Los habitantes de San Joaquín

Los capitalinos olvidamos normalmente que todavía existe la zona rural en México. Olvidamos, también, que esa zona rural conserva (como si ahí el tiempo hubiera decidido detenerse) una forma de ser (en costumbres, en tradiciones, etcétera)  que ya ha muerto o al menos agoniza en la zona urbana. Más que un puente lo que hemos levantado (entre lo rural y lo urbano) es un muro, olvidando que gran parte de la riqueza de nuestro país (y, si me apuran, la verdadera esencia de nuestro país) se encuentra en nuestras pequeñas (y olvidadas) comunidades rurales.

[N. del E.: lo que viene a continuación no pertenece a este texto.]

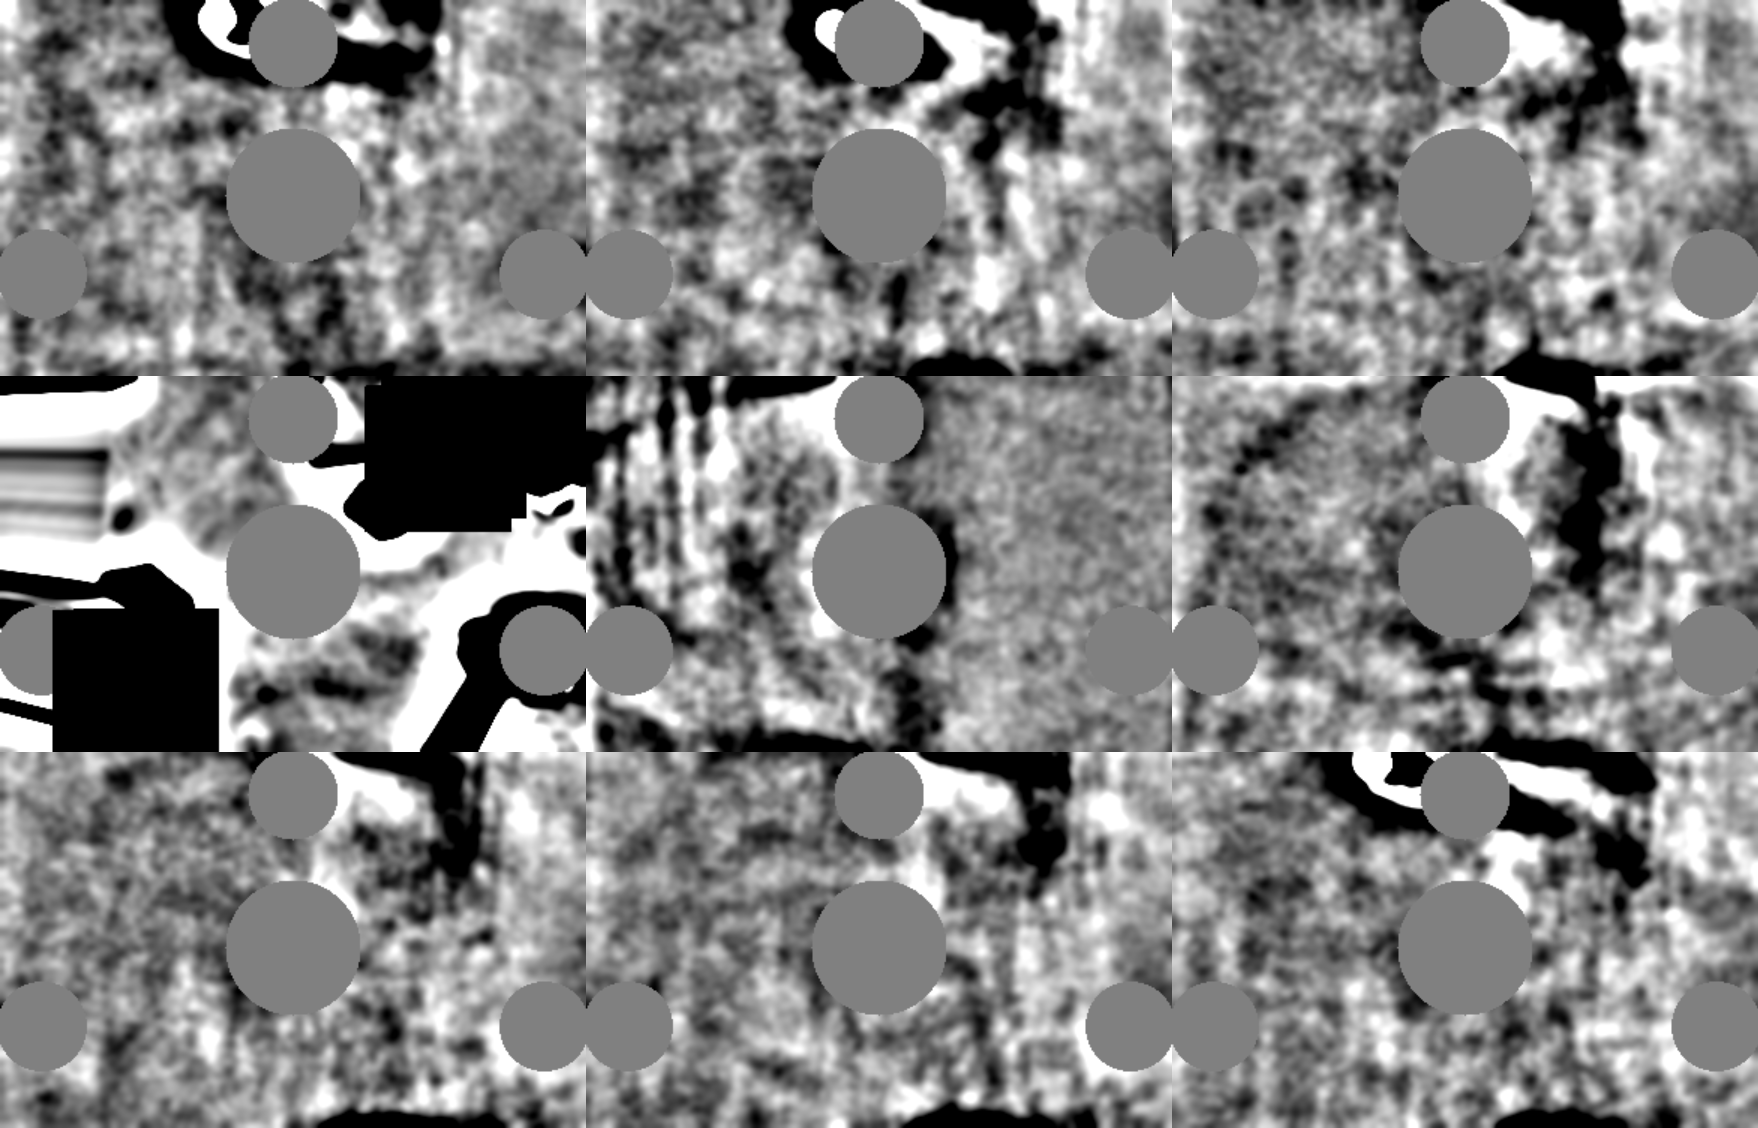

Por eso yo siempre reconoceré a un gobierno (sea del partido que sea) que no olvide estos principios. La noticia en la que se dio a conocer que el gobernador Mario Anguiano entregó a treinta y seis familias de la comunidad de San Joaquín, del municipio de Cuauhtémoc, escrituras que acreditaban, ahora sí, la propiedad de su patrimonio, y que estaban en proceso veintiocho más para terminar con la regularización del resto, se convirtió, a decir de uno de los pobladores, en una fiesta. Y no es para menos: si después de la propia vida uno de los aspectos que más nos duele perder (o no ganar) es el patrimonio. Yo creo que son importantes obras como la del Tercer Anillo periférico, que tanto polémica ha causado, o aquella de los pasos desnivel, o incluso esa otra del túnel ferroviario de Manzanillo, que nos seguirá abriendo la puerta a la modernidad y al mundo, pero a mí, en lo personal, nada me conmueve más que aquellas acciones en las que se beneficia a los pequeños pueblos o comunidades, sobre todo si están olvidados.

Un poste de luz que se ponga o una pileta de agua que se construya transforma la vida de estos pobladores. El gobernador Mario Anguiano, que viene de una comunidad rural, lo sabe mejor que nadie. Yo le quiero pedir, por ello mismo, una sola cosa: que no lo olvide.